FYI.

This story is over 5 years old.

News

Peru's farmers are in crisis as thousands of international patents claim rights to native plants

A root called maca, said to boost sexual stamina, became a national craze in China in 2013. Farmers in Peru, where maca is grown, made huge sums of money for a few seasons, until one day the Chinese buyers disappeared.

Instead of buying from Peru, they were growing the root at home. But now Peru’s government is trying to stop them, using an obscure new law to catch the companies it says are committing acts of “biopiracy.”

Advertisement

When fresh, maca looks like a small white, pink, or black turnip. True enthusiasts consume it in almost every way imaginable, but most people are familiar with it as a powdered supplement that supposedly improves fertility, energy, and sexual performance. Endemic to Peru’s highland region of Junín, it grows above 13,000 feet, and is one of very few plants that can thrive in such harsh, high-altitude conditions. Still, it was almost extinct until the ’80s, when Quimica Suiza, a pharmaceutical company, and Peruvian universities began researching it for a range of medicinal uses.
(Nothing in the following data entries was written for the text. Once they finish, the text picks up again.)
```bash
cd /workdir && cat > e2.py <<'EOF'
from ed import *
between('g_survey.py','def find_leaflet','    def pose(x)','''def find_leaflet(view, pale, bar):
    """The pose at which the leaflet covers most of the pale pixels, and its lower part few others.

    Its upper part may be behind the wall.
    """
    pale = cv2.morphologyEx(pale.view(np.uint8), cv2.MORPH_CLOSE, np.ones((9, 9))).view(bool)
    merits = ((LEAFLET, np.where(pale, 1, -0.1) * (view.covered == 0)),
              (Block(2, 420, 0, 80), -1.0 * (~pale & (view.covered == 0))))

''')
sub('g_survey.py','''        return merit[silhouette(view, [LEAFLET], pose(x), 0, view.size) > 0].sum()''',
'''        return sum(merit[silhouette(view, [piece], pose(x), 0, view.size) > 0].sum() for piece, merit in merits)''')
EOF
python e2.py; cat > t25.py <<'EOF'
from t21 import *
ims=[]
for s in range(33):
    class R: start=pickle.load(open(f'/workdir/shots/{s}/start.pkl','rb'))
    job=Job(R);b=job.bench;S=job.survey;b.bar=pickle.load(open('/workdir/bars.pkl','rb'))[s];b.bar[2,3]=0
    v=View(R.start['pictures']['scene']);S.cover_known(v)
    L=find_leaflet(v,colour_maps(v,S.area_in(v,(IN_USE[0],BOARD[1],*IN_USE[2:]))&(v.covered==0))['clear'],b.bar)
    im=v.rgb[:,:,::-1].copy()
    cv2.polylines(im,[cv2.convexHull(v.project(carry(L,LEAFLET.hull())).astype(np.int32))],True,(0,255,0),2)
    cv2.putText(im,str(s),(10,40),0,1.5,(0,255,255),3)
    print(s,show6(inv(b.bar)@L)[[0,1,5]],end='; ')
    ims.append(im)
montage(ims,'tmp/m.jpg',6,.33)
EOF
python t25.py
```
The Chinese market took off three decades later. Between 2013 and 2014, China – seized with maca fever – saw demand increase by 1,100 percent. Farmers in Peru started getting offers from buyers at five or 10 times their normal prices.

“The Chinese came here with trucks, went wherever maca was planted, and bought it. At a high price,” one roadside seller told VICE News from her stall beside Junín’s dusty main highway.

We traveled to Peru to meet the farmers whose lives depend on maca.
This segment originally aired March 23, 2017, on VICE News Tonight on HBO

But today, not much maca is being sold in Junín. Dora Huamán, a fourth-generation grower, has stockpiled tons of dried roots because she sees no point in selling at a loss. “The government didn’t control the seed going out. China is growing it now and have become our competitors. That’s the reason why we can’t sell – prices are so low,” she said. “We encouraged our children to study agriculture, but what will they do now? There’s nothing in Junín apart from maca and ranching.”

Peru’s government is betting on a 2014 international law called the Nagoya Protocol, designed to prevent biopiracy by making clear that species and traditional knowledge unique to a place are the intellectual property of that place and its people. And to enforce it, Peru has set up the world’s only biopiracy task force.

Andres Valladolid heads the task force, working with three intellectual property specialists. Together, they scan patent registries around the world to ensure Peru is compensated when its genetic resources are used. So far, they’ve found 11,000 potential patents to contest in countries ranging from Poland to Korea, the U.S., and China — though they monitor just 65 of the country’s roughly 7,500 endemic plants.

But intellectual property law is a slow game, especially when it’s breaking new legal ground. Valladolid’s team are still fighting the first maca case they took on in 2005 against the U.S. company Pure World Botanicals. “At this point, the patent still stands and we consider that the case is not closed,” Valladolid told VICE News. Meanwhile, work is piling up: “In China, practically every day there is a new patent on maca,” he said. So, though the law is on their side, it will likely be a long time until farmers like Dora Huamán can turn a profit from their maca stockpiles.